In 2019, occupancy rates in hospitality establishments (hotels, resorts and villas) reached 52%, saying on average, each of the 30,000 accommodation establishments was filled with more than half of the rooms. Thanks to domestic travelers, in 2022, this figure improved most clearly in coastal locations namely Ho Tram, Danang, Nha Trang and Phu Quoc. Data from Google shows search demand with the keywords of Dalat, Phu Quoc, Nha Trang, Vung Tau, Phan Thiet, and Hoi An increased by 75% year-on-year.
Over the past 10 years, hotel supply in Vietnam has been growing three folds and roughly 100 new hotel projects are in the pipeline for the next three years. Mid-scale and luxury room supply grew the strongest, up 6.7 times from 2009 to 2022, while villas and resort shophouses increased 20% and 34% respectively in 2022 year-on-year. The number of international hotel brands is expected to double in the next three years, from 127 in 2022 to 261 projects in 2025.

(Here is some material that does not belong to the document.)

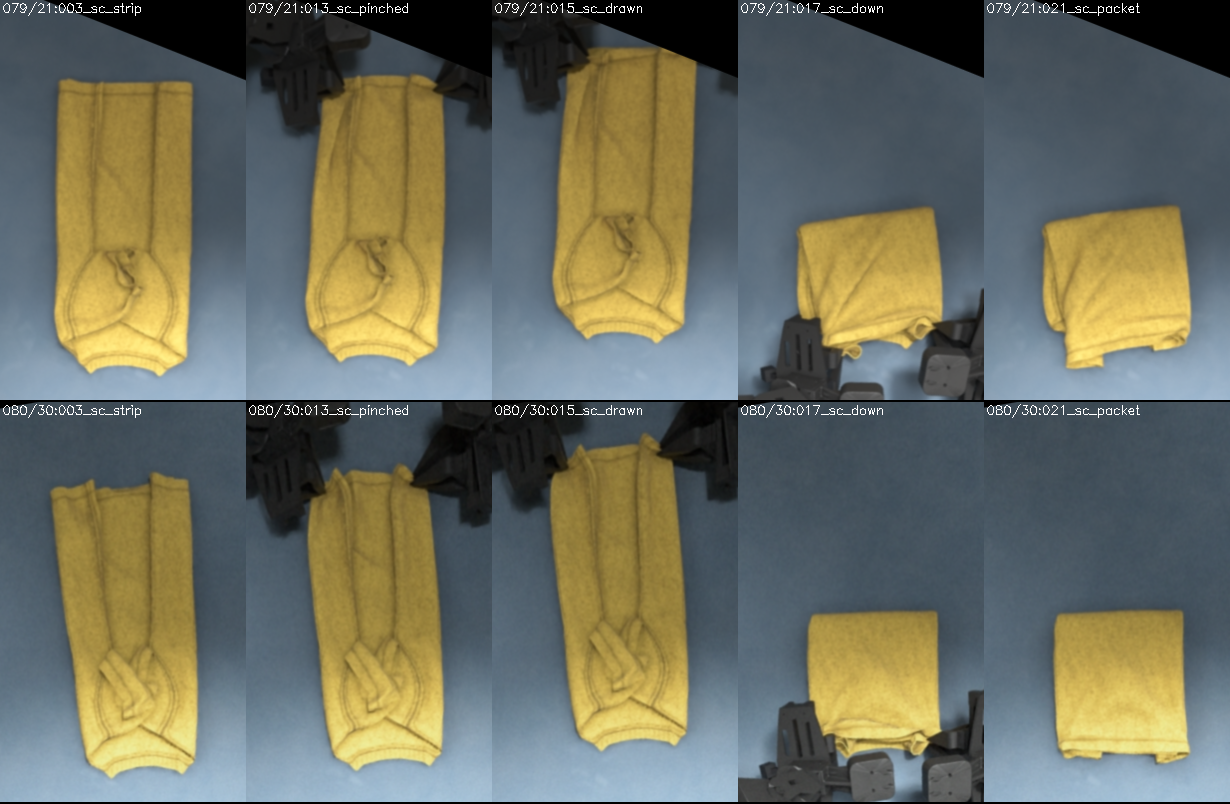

“There is an increasing market concentration, where domestic players with the dominated ownership of hospitality property collaborate with reputable international hotel brands to standardize and raise the bar of quality for hotel services, as well as the value of hospitality properties,” Jackson said.
M&A and collaboration activities, though slowing down last year, are expected to be a deal-making rush in the coming quarters. With capital waiting to be deployed and current favorable valuations, foreign investment funds are playing a smart bet to expand their market shares before hotel revenues meet their full potential with the recovery.
For instance, agreements were announced by Sun Group and IHG; Accor, Ennismore, and TNR; and BRG and Hilton. Recently, the issuance of Decree 10/2023/ND-CP on ownership certificates with a term for properties built on commercial and service land set initial conditions for the revival of the condotel, office-tel, resort villas across Vietnam, promising growth spurt in the years to come.
“For now, smart moves should include improving EBITDA, IRR, Cap rates, etc. with minimal investment and focusing on superior marketing, revenue management, and distribution,” said Ulaganathan. He also added that the development of hospitality real estate projects should weigh in ESG ( environmental, social, and governance) to ensure Vietnam’s long-term global tourism competitiveness. “And last but not least, targeting the right mix of domestic and international tourists is critical to optimize occupancy and room rates.”